Ромеро церемонно поднял трость:
— Что вы искренне верите в собственную измену, непостижимый Эли, мы все видели. Сомневаюсь, чтобы ваша жена была так наивна.
— Ах, я уже не знаю, во что верила, а во что нет, — сказала она устало. — Я привыкла к тому, что Эли способен на все… Действия его временами так противоречат всему, чего ждешь… Я думала о том, смогу ли заставить себя быть живой, если с виновностью Эли согласятся.
Я попросил Ольгу задержаться. Когда мы остались одни, я сказал:
— Теперь ты понимаешь, что я не мог впустить тебя перед совещанием? Спрашивай, Ольга.
— Расскажи, как это случилось. Ирина перед испытанием пришла на обед страшно взволнованная. Я отнесла ее возбуждение за счет слабости после болезни, она так легко раздражалась, так часто плакала…
— Разве Олег не говорил, о чем просил Ирину Эллон?
Олег рассказал Ольге все, что знал, она хотела знать больше. Но я мог только повторить его рассказ. Ольга заплакала, когда я упомянул, что Ирина попросила не проклинать ее. Я с нежностью глядел на маленькую голову Ольги, на ее седые вьющиеся волосы. Судьба многим одарила эту женщину: и громкой славой, какой не доставалось ни одной другой женщине, и горем, которого хватило бы, чтобы разорвать любое сердце.
— Как ты думаешь: она погибла?
На это я не мог ответить. Выброшенные в прошлое не возвращались живыми. Это мы видели на примере Мизара и Эллона. Но из будущего возвращение совершалось: вспомним Оана, выскользнувшего из будущего прямо на наш звездолет, того же Мизара, того же Эллона — он ведь живым промелькнул мимо нас, низвергаясь из будущего в прошлое. Ирина не вернулась, но это не значит, что она мертва. О физике прошлого мы что-то знали, но что мы знаем о будущем?
— Олег говорит то же, что и ты. Но я боюсь, что он просто хочет утешить меня.
— Олегу важней утешить себя. Он любит Ирину. И потом, что значит — утешить? Ты не только капитан галактических кораблей, но и знаменитый астрофизик. Мы должны спрашивать у тебя, что произошло с Ириной, а не ты у нас.
— У меня просьба к тебе и Олегу. После гибели "Овна" я могу только дублировать Осиму. Но у него такой прекрасный дублер, как Эдуард. Я бы хотела заняться механизмами времени. Я считаю своим долгом закончить работы, которые начала моя дочь. Любое расстройство стабилизатора может ввергнуть нас в новое безумие.
Я догадывался, что она мечтает еще и о том, как найти безопасные выходы в будущее и дознаться, что совершилось с Ириной.
— В моей поддержке не сомневайся. Думаю, и Олег не воспротивится.
10
Исчезнувший Голос заменил Граций.
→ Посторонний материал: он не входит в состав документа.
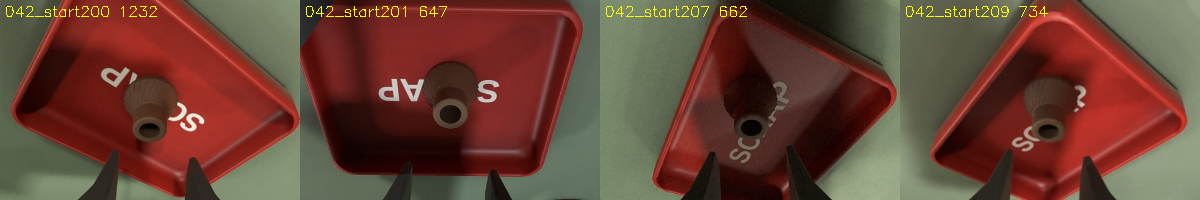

Мы немного поспорили, не нужно ли возвратиться к прежней схеме звездолетовождения: анализаторы — МУМ — командир корабля. Схема ни разу не отказывала в спокойных космических областях. И Осиме, и Камагину такая практика казалась удобней. Мы с Олегом не согласились с ними. МУМ — механический рассудок, она беспомощна вне причинной связи. Грозный опыт показал, что нарушение течения времени выводит из строя рассудок. Причинная связь — эквивалент нормальной связи времен, а нормального-то времени как раз и нет в ядре! Над рассудком должен стоять разум, мыслящий целостно.
— Граций отлично справится с прежней функцией Голоса, — объяснил капитанам Олег. — У них одинаковая структура мозга, ведь и Голос по происхождению из галактов.
Так Граций стал полновластным хозяином оперативной рубки. Он не вознесся на высоту, как его предшественник. Но и не захотел дальше неутомимо шагать вдоль кольцевых стен. Он затребовал кресло. Кресло разыскали самое огромное, из корабельного "запаса на все случаи", в обычных приспособлениях для сидения массивный галакт не разместился бы. Водрузили его на специальный постамент.